Today we have choice of how we would like to use the digital workforce. Any of the three approaches below can be used based on the nature of work, the complexity of the process tasks and how much human factor is required for process efficacy.

Unattended: in this mode the RPA BOTs run as instances on centralized servers where they execute the work allocated to them. Just like human workforce, this digital workforce resident on servers have multiple skill types to handle different type of work tasks. For effective utilization of this virtual digital workforce, the work tasks need to be presented to the RPA units in structured manner and their output needs to be moved down the line to the next team with minimal delay, for maximum returns. In a multi-task/multi –stage process bots generating errors or failing are likely to disrupt the line balancing and require close monitoring for their up time and outputs.

Attended: RPA works alongside employees, offering assistance and awaits activation by the user or an application trigger. The attended bot can be triggered on demand to execute a sub task (do-it mode) or show the human worker how a task is done (show-me mode). RPA here acts like and assistant or an on-the-job trainer. The attended bot can also help ensure employee’s compliance to rules. For example,it can monitor the work being done on the machine and instruct/obstruct the employee from approving transactions of values that are above their authorized limits.

Hybrid: model allows digital and human workforce to collaborate by seamlessly passing different work tasks among themselves. For example while processing a loan an employee might use the Assisted RPA to fetch data from multiple systems and take decision using approval criteria. With the decision made, the following tasks are sent to Unattended RPA pool for update in the requisite systems and generating the paperwork for dispatch. Employees can monitor the status of work that delegated to the RPA units. This approach works great for processes with multiple business decision points and data driven sub tasks. The pooling of digital workforce allows the robots to and humans to work in their domains, contributing to process effectiveness and shorter work cycle times.The efficiencies obtained with this approach is generally larger than standalone RPA approach.

With multiple models of RPA going mainstream, for many early adopters the benefits of this solution have already begun to flatten out. They are already looking at Cognitive RPA as the next evolutionary step towards better service and cost models. While RPA focuses on replicating small tasks with capability restricted to structured information, Cognitive part of CRPA can work with unstructured data, take decision forks and then execute, all the while learning from the process. While RPA in its many forms is able to execute tasks on our behalf, CRPA is capable of doing multiple tasks and can present us with inferences, alerts and opportunities from the work done.

Cognitive RPA(CRPA) can be seen as application of “narrow AI” on top of the RPA function. We use the term narrow AI because the current crop of RPA have their cognitive functions focused on specific type functions like reading emails, handwritten forms, recognition of patterns like images, maps and executing specific logic paths.
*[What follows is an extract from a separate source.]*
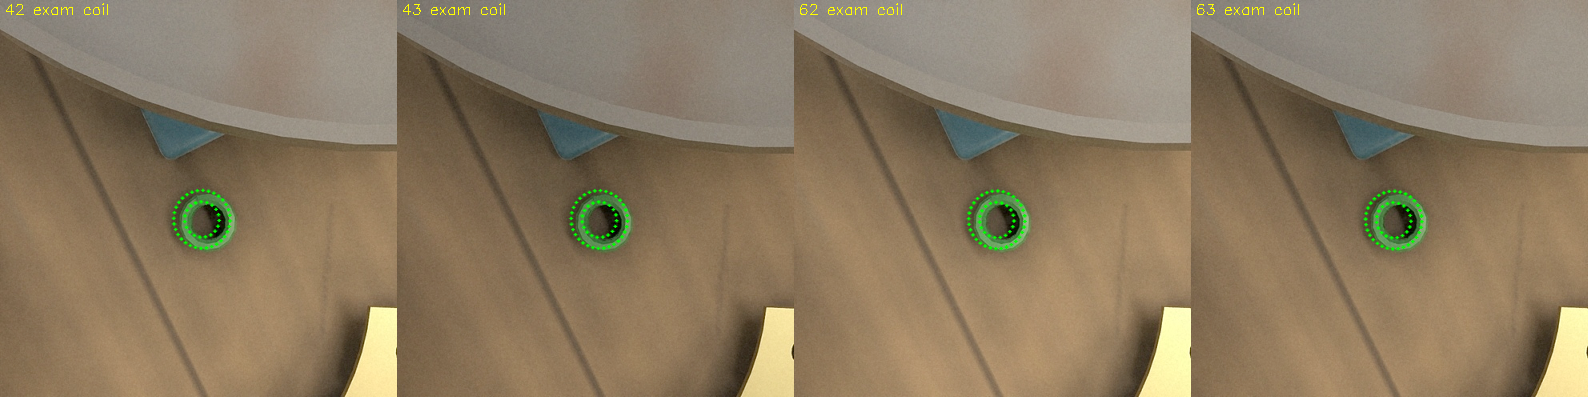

Because strength of CRPA is that in it being a learning system it requires sufficient data sample to learn from and this can in some environments be a shortcoming.

With the rising capabilities of CRPA giving it wider execution play field, it has the potential to one-day break down the walls between the front-office and the back-office. The CRPA force sitting in corporate network might complete much of the work at the front office stage itself.